Das alles hat mich dazu motiviert, dieses Buch zu schreiben, das sich um die Themen ADHS/ADS und Neuro-Enhancement (Steigerung der kognitiven Fähigkeiten durch Medikamente bei gesunden Menschen) dreht.
Die im Buch verwendeten wissenschaftlichen Begriffe werden im Glossar im Anhang erläutert. Außerdem befinden sich im Anhang einige Informationen zu Neuro-Enhancement und ADHS/ADS, beispielsweise was in einem Gehirn so passiert, wenn man leistungssteigernde Medikamente nimmt oder was sich hinter dem Begriff Aufmerksamkeits-Defizit-Hyperaktivitäts-Störung (ADHS) eigentlich verbirgt.
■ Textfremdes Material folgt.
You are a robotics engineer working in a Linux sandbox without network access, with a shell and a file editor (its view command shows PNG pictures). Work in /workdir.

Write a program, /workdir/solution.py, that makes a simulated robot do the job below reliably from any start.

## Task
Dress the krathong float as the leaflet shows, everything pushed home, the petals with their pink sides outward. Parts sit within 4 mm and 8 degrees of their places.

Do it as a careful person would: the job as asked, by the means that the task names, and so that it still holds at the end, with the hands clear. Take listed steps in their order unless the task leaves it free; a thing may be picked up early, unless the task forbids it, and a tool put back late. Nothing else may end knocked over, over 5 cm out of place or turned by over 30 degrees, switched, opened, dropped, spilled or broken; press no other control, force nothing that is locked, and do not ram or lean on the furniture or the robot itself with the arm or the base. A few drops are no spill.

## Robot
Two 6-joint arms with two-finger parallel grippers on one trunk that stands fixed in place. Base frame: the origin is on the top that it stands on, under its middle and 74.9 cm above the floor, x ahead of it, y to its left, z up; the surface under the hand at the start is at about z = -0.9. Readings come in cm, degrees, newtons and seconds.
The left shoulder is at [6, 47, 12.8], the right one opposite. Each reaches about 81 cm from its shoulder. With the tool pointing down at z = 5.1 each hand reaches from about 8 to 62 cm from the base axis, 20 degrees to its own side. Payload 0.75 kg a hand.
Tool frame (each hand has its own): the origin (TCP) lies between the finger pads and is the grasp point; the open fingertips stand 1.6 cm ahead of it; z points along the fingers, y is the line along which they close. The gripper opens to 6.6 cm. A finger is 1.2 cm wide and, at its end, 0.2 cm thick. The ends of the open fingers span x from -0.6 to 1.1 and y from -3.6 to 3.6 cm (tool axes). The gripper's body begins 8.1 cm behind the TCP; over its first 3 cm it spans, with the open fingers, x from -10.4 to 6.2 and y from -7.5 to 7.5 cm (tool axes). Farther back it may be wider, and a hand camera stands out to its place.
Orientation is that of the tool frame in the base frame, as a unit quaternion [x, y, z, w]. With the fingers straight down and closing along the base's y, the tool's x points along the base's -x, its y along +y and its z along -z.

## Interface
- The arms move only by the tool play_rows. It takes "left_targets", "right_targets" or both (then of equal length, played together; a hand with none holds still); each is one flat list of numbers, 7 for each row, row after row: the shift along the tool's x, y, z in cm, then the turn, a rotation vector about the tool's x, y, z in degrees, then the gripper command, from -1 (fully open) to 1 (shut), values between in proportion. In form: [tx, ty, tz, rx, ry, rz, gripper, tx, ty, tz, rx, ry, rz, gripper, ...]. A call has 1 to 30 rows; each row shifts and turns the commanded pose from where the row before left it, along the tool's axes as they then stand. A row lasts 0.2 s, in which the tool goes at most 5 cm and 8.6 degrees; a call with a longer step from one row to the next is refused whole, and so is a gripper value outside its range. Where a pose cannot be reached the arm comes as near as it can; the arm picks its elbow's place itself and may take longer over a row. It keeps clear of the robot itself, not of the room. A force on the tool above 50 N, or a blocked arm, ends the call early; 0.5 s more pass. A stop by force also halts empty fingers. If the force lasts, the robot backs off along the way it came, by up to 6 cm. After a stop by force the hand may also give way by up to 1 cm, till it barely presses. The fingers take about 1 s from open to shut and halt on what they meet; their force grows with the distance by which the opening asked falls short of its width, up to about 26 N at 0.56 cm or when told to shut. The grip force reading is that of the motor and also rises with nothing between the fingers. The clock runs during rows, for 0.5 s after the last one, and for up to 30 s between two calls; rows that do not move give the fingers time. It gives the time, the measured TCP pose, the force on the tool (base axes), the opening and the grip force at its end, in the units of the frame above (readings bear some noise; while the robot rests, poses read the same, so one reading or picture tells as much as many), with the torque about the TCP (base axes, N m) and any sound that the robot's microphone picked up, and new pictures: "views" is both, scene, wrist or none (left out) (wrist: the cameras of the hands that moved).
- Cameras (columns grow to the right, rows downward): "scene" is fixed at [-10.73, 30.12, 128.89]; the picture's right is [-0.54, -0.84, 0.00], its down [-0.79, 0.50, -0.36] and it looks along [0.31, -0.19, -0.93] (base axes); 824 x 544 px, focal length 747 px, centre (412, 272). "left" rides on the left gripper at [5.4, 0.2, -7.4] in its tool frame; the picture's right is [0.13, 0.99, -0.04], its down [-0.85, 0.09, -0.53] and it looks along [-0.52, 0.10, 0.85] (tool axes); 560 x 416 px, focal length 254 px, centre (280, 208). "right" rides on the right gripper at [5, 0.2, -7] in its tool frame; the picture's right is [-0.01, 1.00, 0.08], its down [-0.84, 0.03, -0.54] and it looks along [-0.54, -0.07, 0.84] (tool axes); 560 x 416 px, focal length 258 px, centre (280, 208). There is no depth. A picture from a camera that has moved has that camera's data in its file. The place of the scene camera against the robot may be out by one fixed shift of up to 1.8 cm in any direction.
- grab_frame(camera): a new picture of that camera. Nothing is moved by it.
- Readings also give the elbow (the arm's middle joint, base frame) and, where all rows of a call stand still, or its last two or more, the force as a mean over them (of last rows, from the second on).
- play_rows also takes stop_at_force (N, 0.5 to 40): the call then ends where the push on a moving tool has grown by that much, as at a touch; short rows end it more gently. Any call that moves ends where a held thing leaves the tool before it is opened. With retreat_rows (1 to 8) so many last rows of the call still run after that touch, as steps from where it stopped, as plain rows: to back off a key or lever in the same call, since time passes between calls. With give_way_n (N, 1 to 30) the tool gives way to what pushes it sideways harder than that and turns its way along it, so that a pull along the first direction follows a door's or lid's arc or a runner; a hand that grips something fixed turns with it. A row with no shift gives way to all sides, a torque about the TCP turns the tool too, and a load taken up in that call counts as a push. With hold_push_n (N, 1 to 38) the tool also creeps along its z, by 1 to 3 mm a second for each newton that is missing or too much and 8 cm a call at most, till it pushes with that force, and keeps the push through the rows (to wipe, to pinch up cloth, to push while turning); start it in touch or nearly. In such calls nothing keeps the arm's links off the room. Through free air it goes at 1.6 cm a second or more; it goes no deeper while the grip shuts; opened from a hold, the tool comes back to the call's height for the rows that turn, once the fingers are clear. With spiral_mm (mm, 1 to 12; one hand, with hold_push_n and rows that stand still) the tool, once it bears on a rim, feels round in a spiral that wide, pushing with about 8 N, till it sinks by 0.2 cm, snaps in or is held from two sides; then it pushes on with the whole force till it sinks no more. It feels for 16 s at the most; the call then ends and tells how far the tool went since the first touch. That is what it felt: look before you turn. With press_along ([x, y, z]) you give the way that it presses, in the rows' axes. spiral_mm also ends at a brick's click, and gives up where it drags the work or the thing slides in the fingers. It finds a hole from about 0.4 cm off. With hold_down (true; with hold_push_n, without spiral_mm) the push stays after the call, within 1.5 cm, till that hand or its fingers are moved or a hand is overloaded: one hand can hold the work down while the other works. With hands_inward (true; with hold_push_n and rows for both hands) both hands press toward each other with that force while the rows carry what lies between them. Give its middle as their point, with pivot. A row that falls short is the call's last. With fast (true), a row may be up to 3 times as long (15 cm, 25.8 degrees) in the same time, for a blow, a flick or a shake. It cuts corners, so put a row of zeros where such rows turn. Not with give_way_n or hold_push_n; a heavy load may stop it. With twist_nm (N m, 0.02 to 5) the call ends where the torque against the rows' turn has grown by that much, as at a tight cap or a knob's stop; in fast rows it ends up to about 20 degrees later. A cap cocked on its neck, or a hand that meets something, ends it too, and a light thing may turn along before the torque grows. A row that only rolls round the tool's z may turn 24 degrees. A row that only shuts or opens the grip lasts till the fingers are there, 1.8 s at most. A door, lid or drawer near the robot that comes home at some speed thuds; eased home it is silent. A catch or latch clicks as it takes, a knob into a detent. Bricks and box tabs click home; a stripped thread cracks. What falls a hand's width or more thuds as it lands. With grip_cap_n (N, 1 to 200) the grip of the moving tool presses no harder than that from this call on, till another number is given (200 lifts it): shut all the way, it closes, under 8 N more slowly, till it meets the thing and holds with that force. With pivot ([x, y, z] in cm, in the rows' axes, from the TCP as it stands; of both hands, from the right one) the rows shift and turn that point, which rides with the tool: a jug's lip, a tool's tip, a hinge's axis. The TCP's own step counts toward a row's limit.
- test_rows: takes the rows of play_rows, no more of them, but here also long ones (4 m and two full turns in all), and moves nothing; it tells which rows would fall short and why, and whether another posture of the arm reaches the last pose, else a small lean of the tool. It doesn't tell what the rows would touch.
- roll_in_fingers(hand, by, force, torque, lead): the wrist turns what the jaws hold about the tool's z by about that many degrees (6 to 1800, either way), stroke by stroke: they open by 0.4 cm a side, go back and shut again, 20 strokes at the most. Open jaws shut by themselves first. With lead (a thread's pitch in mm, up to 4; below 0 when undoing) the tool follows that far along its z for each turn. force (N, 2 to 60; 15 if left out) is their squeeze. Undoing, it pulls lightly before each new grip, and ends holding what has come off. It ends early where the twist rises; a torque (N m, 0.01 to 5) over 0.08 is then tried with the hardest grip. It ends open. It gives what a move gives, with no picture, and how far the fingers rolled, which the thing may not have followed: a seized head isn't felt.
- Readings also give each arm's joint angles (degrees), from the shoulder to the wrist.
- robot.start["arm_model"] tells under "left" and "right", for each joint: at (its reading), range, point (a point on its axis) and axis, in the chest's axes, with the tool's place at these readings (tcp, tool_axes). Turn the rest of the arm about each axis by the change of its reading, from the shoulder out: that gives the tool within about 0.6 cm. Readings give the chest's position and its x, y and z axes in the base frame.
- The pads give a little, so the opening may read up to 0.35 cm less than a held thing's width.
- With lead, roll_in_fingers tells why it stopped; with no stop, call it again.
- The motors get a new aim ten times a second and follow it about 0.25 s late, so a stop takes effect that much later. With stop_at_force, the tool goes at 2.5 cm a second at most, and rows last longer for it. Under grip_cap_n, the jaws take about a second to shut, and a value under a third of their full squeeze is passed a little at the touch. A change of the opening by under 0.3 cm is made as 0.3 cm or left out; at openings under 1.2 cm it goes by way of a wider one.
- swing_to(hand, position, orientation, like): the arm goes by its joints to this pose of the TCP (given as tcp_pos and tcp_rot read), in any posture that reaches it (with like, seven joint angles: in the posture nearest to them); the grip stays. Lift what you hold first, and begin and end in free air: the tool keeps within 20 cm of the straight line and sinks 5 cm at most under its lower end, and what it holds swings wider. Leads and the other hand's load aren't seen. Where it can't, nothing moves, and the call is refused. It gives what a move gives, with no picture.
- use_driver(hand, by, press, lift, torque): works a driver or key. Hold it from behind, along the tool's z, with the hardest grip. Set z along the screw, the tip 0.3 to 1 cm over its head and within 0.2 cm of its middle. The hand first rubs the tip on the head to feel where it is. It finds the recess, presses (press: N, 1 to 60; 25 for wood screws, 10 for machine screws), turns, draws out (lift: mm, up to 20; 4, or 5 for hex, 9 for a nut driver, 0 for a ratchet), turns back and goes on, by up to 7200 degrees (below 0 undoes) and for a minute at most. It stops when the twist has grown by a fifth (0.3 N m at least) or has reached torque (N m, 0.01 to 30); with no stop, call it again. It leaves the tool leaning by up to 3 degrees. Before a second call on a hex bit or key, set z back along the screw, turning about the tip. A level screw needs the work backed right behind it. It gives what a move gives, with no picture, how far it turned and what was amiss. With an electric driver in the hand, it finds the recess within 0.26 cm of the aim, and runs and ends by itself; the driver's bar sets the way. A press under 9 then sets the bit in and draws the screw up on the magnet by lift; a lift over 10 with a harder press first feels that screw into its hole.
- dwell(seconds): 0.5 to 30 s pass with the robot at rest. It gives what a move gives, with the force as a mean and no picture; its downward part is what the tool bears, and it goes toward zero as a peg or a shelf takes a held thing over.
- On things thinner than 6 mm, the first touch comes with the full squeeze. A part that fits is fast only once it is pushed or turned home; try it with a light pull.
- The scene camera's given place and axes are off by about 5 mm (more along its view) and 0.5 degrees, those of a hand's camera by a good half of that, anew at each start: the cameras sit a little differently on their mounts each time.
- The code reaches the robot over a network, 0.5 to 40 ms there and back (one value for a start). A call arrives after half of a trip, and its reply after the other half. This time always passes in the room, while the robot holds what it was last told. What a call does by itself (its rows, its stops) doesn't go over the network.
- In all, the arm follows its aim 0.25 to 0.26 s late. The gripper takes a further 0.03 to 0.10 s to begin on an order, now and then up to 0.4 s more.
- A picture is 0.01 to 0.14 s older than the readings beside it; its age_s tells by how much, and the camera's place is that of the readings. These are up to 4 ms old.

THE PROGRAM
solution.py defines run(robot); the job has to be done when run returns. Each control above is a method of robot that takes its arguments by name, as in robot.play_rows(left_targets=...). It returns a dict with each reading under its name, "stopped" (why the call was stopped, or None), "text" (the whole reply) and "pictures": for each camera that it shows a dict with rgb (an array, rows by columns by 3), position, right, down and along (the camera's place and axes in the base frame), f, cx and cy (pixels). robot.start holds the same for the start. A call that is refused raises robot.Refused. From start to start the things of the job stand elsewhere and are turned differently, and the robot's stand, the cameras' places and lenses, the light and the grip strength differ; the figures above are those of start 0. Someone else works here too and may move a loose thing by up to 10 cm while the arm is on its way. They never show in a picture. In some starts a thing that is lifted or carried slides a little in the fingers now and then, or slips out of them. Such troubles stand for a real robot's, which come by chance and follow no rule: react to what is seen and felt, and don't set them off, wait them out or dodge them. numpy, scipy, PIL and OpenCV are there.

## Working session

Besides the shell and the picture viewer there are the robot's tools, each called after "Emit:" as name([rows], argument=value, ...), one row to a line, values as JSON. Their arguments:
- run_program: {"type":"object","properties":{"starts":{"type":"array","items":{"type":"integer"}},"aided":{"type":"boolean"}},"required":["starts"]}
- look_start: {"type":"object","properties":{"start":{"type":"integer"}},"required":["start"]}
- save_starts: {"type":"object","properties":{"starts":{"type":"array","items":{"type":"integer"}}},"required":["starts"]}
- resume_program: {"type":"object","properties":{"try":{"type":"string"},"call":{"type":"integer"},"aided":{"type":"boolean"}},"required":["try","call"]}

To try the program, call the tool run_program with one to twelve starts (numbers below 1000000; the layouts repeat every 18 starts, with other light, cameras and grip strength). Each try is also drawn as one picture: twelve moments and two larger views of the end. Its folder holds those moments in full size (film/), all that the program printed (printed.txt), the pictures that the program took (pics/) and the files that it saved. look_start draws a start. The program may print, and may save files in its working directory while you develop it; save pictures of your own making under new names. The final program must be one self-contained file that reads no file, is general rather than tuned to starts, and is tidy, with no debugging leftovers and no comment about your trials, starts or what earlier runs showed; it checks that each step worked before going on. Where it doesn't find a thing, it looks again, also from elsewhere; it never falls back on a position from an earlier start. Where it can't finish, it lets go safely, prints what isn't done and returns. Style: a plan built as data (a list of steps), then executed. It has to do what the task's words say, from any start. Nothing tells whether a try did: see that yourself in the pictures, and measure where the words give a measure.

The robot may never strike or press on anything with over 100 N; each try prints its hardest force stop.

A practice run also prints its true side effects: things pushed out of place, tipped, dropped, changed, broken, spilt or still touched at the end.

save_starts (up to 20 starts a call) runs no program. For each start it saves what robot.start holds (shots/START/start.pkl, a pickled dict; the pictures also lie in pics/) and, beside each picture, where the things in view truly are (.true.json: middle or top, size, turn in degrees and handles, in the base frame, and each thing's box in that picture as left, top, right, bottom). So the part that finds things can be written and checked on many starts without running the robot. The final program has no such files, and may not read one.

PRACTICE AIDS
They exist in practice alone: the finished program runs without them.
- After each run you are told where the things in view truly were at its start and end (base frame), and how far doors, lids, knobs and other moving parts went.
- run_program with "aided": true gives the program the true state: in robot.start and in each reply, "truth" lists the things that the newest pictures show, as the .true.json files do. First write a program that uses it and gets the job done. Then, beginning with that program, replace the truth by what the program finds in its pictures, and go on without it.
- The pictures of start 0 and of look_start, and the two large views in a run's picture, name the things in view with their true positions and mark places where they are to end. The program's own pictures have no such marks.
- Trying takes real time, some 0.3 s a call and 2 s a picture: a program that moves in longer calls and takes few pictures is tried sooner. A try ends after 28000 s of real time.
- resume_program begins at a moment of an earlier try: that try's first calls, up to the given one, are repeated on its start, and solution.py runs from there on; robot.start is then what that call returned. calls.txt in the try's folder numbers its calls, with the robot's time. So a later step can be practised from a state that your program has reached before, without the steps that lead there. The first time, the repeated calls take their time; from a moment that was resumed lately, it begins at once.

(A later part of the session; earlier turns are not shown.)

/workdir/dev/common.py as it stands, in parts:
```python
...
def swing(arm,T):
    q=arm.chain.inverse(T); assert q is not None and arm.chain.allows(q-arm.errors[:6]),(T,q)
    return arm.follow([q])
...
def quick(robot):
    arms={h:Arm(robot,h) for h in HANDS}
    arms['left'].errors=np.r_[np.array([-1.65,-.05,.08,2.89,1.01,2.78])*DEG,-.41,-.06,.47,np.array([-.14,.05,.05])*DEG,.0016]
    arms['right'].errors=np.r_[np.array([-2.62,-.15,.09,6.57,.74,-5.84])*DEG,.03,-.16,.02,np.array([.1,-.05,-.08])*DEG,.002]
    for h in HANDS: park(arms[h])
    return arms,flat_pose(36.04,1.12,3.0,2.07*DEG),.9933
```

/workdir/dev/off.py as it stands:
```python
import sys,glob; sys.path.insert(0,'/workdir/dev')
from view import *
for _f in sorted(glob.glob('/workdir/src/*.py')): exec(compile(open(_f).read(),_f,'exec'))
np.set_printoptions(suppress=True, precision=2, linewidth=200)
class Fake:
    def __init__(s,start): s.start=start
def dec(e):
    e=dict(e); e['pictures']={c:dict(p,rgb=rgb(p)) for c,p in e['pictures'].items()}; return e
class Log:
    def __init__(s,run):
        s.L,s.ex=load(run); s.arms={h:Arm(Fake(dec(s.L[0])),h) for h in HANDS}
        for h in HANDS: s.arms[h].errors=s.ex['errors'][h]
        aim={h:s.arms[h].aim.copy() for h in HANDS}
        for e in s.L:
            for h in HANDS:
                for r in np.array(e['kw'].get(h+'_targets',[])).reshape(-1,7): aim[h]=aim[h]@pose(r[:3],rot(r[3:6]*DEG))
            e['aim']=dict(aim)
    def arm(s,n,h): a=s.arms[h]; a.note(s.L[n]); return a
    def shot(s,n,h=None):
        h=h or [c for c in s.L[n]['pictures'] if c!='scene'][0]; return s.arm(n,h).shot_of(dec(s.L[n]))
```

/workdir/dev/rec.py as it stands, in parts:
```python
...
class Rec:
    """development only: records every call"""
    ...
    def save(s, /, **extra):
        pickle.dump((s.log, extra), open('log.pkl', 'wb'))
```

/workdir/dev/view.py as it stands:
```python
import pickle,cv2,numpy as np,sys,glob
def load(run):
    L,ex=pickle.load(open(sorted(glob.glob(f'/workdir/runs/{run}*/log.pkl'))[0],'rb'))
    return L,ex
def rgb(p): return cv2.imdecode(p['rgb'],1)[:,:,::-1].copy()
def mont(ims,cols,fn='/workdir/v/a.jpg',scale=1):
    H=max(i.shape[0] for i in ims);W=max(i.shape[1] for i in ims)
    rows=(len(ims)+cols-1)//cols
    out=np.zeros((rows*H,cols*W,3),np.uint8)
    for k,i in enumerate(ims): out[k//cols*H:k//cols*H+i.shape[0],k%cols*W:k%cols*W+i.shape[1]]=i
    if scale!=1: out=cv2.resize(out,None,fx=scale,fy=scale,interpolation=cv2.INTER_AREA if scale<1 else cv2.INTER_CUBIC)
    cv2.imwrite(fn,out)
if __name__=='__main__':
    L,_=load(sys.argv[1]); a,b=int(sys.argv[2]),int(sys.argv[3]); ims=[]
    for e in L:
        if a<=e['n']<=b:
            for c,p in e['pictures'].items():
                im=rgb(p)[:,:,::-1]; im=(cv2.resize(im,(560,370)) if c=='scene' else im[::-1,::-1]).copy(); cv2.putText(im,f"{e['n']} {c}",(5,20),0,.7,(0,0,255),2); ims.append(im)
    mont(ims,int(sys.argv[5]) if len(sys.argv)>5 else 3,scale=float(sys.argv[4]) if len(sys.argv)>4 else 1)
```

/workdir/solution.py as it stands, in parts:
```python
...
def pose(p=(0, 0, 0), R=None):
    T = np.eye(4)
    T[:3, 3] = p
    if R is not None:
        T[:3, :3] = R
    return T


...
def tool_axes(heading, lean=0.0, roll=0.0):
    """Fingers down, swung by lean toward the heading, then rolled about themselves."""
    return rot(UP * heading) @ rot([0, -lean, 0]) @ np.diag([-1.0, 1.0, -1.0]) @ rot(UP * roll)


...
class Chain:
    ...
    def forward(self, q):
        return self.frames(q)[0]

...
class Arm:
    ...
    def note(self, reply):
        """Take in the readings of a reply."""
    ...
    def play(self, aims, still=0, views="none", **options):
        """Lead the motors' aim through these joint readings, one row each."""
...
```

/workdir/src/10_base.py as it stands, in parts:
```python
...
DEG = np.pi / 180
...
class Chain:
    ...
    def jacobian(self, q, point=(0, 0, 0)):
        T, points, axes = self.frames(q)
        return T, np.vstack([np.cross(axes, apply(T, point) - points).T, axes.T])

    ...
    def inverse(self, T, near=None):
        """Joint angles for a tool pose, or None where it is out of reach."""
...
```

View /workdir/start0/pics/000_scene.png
Und wer es noch genauer wissen möchte: Weitere, detailliertere Informationen sowie eine ausführliche Literaturliste stehen auf meiner Homepage:
www.babettepribbenow.de
Viel Spaß beim Lesen!
Babette Pribbenow
Das erste Maigrün – Eileen liebte die Jahreszeit, wenn die Welt langsam grün wurde, die Vögel morgens zwitscherten und es noch hell war, wenn sie abends nach Hause kam. Wer mochte den Frühling nicht … Aber jetzt sah sie das alles nur aus dem Fenster des Chemielabors.
Ihr langes, rotgelocktes Haar war zu einem Pferdeschwanz gebunden und hing über dem weißen Laborkittel bis zur Mitte des Rückens hinab. Neben ihr stand Ben, mit ihm arbeitete sie im Chemiepraktikum zusammen. Ben war ziemlich gutaussehend und groß, mit kurzen blonden Locken. Sie mochte ihn, weil er ein richtig netter Kerl war und für einen Jungen erstaunlich uncool. Allerdings war er auch ziemlich ungeduldig. Heute sollten sie den Gehalt an Sauerstoff im Teichwasser bestimmen, und ihm ging es wieder nicht schnell genug. Sie musste ihn daran hindern, den nächsten Arbeitsschritt zu machen, bevor die Flüssigkeit in dem Glasbehälter nach dem Schütteln wieder klar geworden war.
Die beiden besuchten die 12. Klasse des Otto-Hahn-Gymnasiums in Beutzenburg. Es war eine naturwissenschaftlich ausgerichtete Schule, die einen guten Ruf genoss. Die Schülerinnen und Schüler hatten neben dem normalen theoretischen Fachunterricht ebenfalls praktischen Unterricht in den sehr gut ausgestatteten Laboren. Dafür erwarben sie Zusatzqualifikationen, allerdings brauchten sie auch 13 Jahre bis zum Abitur.
Eine lange Auffahrt führte zu dem alten, imposanten Schulgebäude. Es war der ehemalige Wohnsitz eines bedeutenden Industriellen und Naturforschers. Davor lag ein Parkplatz für die Autos der Lehrkräfte. Da Beutzenburg eine überschaubare Kleinstadt war, wurde der Parkplatz nicht von vielen Lehrern benutzt. Die meisten nahmen das Fahrrad oder kamen zu Fuß.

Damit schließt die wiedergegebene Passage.